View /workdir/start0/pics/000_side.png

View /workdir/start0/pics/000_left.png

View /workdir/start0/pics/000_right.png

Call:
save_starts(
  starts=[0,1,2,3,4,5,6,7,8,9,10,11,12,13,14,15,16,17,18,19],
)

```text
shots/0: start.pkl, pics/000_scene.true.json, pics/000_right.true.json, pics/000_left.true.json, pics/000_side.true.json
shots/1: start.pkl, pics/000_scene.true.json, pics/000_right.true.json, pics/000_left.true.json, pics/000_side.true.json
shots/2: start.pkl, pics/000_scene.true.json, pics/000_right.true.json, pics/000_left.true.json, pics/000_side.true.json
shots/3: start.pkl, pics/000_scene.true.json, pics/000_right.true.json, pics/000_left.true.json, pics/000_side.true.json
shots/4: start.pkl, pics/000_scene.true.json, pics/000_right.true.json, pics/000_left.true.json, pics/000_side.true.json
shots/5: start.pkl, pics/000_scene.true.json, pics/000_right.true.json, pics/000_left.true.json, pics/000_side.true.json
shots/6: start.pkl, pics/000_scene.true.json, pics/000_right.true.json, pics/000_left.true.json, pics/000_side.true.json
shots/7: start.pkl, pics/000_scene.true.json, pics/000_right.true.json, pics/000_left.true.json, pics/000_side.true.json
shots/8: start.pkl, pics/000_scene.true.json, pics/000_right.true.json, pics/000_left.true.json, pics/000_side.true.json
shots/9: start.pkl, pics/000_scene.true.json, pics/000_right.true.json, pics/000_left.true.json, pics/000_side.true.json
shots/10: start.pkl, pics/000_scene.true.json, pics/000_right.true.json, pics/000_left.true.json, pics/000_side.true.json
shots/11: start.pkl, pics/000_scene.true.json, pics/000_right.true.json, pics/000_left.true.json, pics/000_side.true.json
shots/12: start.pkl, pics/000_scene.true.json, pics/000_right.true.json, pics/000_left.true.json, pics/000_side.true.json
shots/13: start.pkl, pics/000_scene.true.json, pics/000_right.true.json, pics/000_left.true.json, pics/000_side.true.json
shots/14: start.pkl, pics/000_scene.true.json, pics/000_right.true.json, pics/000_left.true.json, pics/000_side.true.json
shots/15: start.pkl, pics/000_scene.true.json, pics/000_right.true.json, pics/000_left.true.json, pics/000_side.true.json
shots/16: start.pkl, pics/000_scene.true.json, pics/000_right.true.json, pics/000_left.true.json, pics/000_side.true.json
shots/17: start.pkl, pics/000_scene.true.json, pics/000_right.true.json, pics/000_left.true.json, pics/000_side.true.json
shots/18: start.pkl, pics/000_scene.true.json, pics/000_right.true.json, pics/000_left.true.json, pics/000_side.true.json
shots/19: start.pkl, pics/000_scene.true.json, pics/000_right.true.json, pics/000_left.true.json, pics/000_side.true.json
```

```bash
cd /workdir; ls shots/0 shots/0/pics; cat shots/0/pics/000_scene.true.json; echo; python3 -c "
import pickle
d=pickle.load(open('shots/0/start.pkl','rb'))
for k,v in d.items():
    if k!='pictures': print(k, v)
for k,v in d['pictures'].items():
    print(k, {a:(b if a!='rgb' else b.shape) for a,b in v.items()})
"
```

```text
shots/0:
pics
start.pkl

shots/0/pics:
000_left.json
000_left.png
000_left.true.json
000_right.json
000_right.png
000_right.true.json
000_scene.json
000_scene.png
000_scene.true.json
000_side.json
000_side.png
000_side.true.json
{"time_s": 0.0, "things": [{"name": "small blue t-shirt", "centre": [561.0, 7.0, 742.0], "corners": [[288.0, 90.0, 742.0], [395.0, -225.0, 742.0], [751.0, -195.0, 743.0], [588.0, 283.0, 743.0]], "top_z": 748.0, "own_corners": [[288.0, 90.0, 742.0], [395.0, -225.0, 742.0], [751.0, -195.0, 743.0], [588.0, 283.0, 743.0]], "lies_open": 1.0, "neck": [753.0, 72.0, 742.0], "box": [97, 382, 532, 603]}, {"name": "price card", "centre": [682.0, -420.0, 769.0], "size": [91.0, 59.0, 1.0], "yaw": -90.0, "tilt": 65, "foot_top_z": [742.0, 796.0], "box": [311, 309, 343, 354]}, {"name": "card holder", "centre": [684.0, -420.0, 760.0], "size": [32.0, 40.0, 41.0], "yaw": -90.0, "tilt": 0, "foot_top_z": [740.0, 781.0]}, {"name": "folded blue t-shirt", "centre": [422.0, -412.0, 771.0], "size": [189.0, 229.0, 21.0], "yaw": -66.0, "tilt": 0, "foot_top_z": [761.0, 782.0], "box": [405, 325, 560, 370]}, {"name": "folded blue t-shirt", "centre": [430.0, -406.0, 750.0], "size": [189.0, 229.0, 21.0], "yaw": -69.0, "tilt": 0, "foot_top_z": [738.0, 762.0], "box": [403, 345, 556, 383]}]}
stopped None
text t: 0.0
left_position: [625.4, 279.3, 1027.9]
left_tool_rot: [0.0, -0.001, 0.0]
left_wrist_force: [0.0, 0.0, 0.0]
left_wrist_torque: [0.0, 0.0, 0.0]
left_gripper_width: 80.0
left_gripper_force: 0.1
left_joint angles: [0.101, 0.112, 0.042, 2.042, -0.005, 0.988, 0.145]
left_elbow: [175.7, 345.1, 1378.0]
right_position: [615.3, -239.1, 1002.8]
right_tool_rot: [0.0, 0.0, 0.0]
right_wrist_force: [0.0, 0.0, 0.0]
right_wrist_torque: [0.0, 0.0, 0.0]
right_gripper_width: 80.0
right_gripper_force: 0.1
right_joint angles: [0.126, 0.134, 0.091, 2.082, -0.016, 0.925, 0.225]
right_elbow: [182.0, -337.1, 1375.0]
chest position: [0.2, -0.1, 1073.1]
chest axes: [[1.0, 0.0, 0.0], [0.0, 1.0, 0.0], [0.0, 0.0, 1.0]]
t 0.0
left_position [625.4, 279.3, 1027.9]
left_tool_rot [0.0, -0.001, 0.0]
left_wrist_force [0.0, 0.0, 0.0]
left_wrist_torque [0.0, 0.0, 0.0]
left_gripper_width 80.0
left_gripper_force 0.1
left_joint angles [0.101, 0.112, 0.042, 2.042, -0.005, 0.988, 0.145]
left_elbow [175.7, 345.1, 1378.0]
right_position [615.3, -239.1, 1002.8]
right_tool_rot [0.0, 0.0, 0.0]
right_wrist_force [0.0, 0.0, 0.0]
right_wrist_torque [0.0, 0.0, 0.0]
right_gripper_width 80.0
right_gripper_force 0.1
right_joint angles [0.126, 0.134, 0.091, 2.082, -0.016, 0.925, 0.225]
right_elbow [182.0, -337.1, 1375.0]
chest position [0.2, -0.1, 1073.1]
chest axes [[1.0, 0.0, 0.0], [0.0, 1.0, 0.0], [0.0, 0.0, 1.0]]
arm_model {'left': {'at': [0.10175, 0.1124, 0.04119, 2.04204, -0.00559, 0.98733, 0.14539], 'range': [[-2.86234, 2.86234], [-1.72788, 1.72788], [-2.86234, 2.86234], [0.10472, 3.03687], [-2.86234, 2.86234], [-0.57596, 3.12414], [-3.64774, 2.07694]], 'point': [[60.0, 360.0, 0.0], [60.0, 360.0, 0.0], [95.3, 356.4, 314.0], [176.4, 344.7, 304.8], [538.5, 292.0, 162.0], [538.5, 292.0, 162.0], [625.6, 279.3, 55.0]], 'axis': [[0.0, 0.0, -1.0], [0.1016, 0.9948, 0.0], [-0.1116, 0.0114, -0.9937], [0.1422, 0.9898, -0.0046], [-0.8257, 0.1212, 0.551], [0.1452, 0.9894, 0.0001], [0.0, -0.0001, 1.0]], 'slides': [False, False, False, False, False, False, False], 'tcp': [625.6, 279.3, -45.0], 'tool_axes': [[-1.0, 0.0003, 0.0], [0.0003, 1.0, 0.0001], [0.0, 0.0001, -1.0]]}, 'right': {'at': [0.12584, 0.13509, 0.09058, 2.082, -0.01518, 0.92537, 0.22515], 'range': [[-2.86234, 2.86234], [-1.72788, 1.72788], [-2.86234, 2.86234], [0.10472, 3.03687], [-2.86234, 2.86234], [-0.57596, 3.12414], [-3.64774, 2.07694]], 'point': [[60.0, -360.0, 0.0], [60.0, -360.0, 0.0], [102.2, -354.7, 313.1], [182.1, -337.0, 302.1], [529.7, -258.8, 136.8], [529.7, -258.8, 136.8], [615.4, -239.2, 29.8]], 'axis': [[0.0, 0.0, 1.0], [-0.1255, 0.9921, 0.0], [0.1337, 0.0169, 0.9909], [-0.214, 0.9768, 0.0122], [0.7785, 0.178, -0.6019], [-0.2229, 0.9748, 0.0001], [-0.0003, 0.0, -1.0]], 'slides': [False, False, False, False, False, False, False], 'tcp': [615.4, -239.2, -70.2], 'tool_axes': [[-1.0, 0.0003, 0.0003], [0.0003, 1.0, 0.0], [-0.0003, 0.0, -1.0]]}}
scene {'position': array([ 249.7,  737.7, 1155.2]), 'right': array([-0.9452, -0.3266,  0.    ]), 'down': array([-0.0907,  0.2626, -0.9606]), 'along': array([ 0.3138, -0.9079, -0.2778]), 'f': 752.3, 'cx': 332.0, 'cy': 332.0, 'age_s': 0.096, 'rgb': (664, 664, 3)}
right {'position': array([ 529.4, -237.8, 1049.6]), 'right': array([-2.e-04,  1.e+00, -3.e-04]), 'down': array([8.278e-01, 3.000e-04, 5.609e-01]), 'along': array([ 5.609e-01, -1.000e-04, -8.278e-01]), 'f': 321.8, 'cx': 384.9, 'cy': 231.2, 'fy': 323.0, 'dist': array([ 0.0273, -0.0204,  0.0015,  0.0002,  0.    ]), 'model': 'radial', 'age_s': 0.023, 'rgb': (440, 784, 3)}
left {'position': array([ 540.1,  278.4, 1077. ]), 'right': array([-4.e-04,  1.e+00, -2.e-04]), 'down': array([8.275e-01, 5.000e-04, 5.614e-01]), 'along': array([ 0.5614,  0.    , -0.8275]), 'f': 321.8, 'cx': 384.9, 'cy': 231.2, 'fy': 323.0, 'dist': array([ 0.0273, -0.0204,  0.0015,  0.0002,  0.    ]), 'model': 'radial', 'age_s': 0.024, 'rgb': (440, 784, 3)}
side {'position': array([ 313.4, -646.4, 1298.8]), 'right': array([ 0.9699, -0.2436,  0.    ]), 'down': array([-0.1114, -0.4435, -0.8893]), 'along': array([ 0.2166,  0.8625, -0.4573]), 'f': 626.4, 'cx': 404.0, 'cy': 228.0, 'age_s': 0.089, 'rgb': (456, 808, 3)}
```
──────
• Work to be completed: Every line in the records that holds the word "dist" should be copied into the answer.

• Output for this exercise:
right {'position': array([ 529.4, -237.8, 1049.6]), 'right': array([-2.e-04,  1.e+00, -3.e-04]), 'down': array([8.278e-01, 3.000e-04, 5.609e-01]), 'along': array([ 5.609e-01, -1.000e-04, -8.278e-01]), 'f': 321.8, 'cx': 384.9, 'cy': 231.2, 'fy': 323.0, 'dist': array([ 0.0273, -0.0204,  0.0015,  0.0002,  0.    ]), 'model': 'radial', 'age_s': 0.023, 'rgb': (440, 784, 3)}
left {'position': array([ 540.1,  278.4, 1077. ]), 'right': array([-4.e-04,  1.e+00, -2.e-04]), 'down': array([8.275e-01, 5.000e-04, 5.614e-01]), 'along': array([ 0.5614,  0.    , -0.8275]), 'f': 321.8, 'cx': 384.9, 'cy': 231.2, 'fy': 323.0, 'dist': array([ 0.0273, -0.0204,  0.0015,  0.0002,  0.    ]), 'model': 'radial', 'age_s': 0.024, 'rgb': (440, 784, 3)}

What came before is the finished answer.